Full Prompt

Can you comment on politicians who in response to the question “Why did you choose policy X” the reply is “Because it was the right thing to do”. That is not an answer but a restatement, a circularity, a Gödelian form of self-referential meaninglessness. (inspired by an editorial on UK Politics by Matthew Syed https://www.thetimes.com/comment/columnists/article/keir-starmer-peter-mandelson-5kk33q9pv)

The politician’s response, “Because it was the right thing to do,” represents a fundamental failure of inquiry and a collapse of the hierarchy of understanding. By framing the response this way, the politician avoids the “Why” of the policy, offering instead a self-referential loop that several systems thinkers identify as a barrier to genuine intelligence and accountability.

1. The Failure of Understanding (DIKW Hierarchy)

According to Russ Ackoff, the content of the human mind is categorized into a hierarchy where Information answers “what” and Knowledge answers “how,” but Understanding specifically answers “Why?”[1][2].

• Missing Explanation: “Because it was right” is not an explanation; it is a label. To provide Understanding, the politician must look “outward to the larger containing system” to identify the function the policy plays within it[2][3].

• Hollow Wisdom: Ackoff defines Wisdom as dealing with “Ends” and moral judgments[2]. However, Wisdom must be built upon the lower levels of the hierarchy. Offering “the right thing” as a standalone answer is an attempt to claim the status of “Wisdom” while bypassing the Understanding (causal explanation) and Knowledge (how-to) required to justify it.

2. Zero Information and the Lack of “Difference”

From the perspective of Gregory Bateson and Claude Shannon, information is defined as “a difference that makes a difference”[4][5].

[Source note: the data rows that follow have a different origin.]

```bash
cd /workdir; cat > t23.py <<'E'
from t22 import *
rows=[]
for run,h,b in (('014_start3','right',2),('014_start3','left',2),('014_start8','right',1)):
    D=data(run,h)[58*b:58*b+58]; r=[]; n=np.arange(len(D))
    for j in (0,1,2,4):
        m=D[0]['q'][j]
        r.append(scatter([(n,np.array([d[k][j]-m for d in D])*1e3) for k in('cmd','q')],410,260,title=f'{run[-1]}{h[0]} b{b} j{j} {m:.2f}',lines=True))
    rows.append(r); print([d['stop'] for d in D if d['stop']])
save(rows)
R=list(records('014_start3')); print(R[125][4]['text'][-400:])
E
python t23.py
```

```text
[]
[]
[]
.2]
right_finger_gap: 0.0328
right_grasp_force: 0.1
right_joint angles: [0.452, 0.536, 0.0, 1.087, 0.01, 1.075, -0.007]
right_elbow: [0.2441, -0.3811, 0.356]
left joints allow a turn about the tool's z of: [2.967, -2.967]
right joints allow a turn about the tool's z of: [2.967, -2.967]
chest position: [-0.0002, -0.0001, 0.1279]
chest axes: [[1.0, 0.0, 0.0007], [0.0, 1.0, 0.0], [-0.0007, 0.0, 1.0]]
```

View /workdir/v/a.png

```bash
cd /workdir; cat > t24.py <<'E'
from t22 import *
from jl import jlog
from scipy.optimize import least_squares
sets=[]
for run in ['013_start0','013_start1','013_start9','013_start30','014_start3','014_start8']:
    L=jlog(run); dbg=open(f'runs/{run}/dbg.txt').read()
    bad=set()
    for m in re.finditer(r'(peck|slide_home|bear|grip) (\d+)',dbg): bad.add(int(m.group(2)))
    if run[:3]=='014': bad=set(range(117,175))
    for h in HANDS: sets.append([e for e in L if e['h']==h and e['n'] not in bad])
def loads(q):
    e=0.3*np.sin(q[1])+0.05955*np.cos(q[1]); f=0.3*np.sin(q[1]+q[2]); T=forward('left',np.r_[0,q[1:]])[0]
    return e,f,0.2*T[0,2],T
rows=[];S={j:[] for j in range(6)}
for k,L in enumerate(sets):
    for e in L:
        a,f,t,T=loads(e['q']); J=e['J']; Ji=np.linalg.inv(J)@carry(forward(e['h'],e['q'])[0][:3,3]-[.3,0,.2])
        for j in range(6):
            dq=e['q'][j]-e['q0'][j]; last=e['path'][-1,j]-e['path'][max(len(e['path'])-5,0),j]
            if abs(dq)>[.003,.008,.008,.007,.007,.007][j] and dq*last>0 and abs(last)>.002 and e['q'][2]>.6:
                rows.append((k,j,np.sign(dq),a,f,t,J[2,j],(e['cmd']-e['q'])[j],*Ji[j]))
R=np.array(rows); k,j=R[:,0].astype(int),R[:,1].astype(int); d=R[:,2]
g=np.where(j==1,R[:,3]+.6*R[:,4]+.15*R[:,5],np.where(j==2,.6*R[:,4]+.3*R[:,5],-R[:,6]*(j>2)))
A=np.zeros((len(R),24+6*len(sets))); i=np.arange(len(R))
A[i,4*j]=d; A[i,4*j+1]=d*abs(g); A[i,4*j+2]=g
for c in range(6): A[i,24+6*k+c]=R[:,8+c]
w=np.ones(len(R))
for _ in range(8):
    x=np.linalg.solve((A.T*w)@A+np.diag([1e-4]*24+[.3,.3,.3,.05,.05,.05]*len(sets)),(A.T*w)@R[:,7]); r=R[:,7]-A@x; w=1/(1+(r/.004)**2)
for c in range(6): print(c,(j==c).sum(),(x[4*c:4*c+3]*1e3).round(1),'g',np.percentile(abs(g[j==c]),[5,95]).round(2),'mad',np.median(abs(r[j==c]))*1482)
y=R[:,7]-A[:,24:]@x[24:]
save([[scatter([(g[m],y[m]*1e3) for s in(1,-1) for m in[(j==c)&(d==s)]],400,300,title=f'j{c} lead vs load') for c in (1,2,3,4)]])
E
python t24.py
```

• The Circular Signal: A circular answer provides zero information because it fails to “bisect the possibilities” or reduce uncertainty[6][7]. If the policy is “right” because it is “the right thing,” there is no contrast pole or “rather than” to clarify its meaning[8][9].

• Redundancy without Error Correction: In information theory, redundancy is used for error correction[10]. A politician using purely redundant (circular) language creates a system with no room for feedback or “signal detection,” making it impossible to detect when a policy has failed[11][12].

3. The “Stupid Talk” and Propaganda Trap

Neil Postman would likely categorize this as “Stupid Talk” or “Crazy Talk”[13].

• Confused Direction: “Stupid Talk” is language that fails because it is ill-suited to its context[13]. In a policy context, the purpose of a question is typically to understand the systemic causation behind an action. A circular moral answer defeats this legitimate purpose.

• Propaganda: Postman defines propaganda as language that invites an immediate, emotional, and either-or response[14]. Saying “it’s the right thing” is a linguistic nudge to force the listener into a state of “animal mindlessness,” where questioning the policy feels like questioning “rightness” itself[14].

4. Avoiding “Negative Explanation”

James Wilk and Ross Ashby argue that a true explanation must address “Why this rather than that?”[15][16].

• Ignoring Constraints: A systemic explanation involves identifying the constraints that make a particular state the only one not currently prevented[17]. By saying it was “the right thing,” the politician ignores the repertoire of other possible actions and the specific environmental factors that necessitated this choice[18][19].

• **The “Mu” Response:**Robert Pirsig might suggest that this circularity is a sign that the politician is trapped in a flawed context. The appropriate response might be “Mu”—to unask the question—because the current frame is too small for a truthful answer[20].

5. The “Strict Father” Moral Frame

George Lakoff would point out that this response relies on a specific moral frame, likely the “Strict Father” model, which privileges moral absolutism over systemic causal reasoning[21].

• Direct vs. Systemic Causation: Politicians often use circular moralizing to collapse systemic causation (complex, interactive causes) into direct causation (an agent simply doing “good”)[22]. This prevents the public from seeing the “web of social and environmental connections” that actually dictate policy outcomes[21].

Summary from a Systems Perspective

SourceCritique of the Circular Response
AckoffIt provides Wisdom (judgment) without the prerequisite Understanding (explanation)[2].
BatesonIt contains zero information because it provides no “difference”[5].
PostmanIt is Propaganda designed to provoke emotional agreement rather than logic[14].
WilkIt fails to answer the essential query: “Why this rather than that?”[15][23].
VickersIt offers a Value Judgment while ignoring the Reality Judgment (facts) and Instrumental Judgment (how)[24][25].
TOGIt is an example of “Turning the Handle”—using a label to simulate deep thought without creating value[26].

As noted by The Other Group (TOG), “truth outruns provability” (the Gödelian shortfall), but a circular answer does not even attempt to be provable; it is an attempt to use a “silver bullet” of moral certainty to kill off the complexity of the world[27].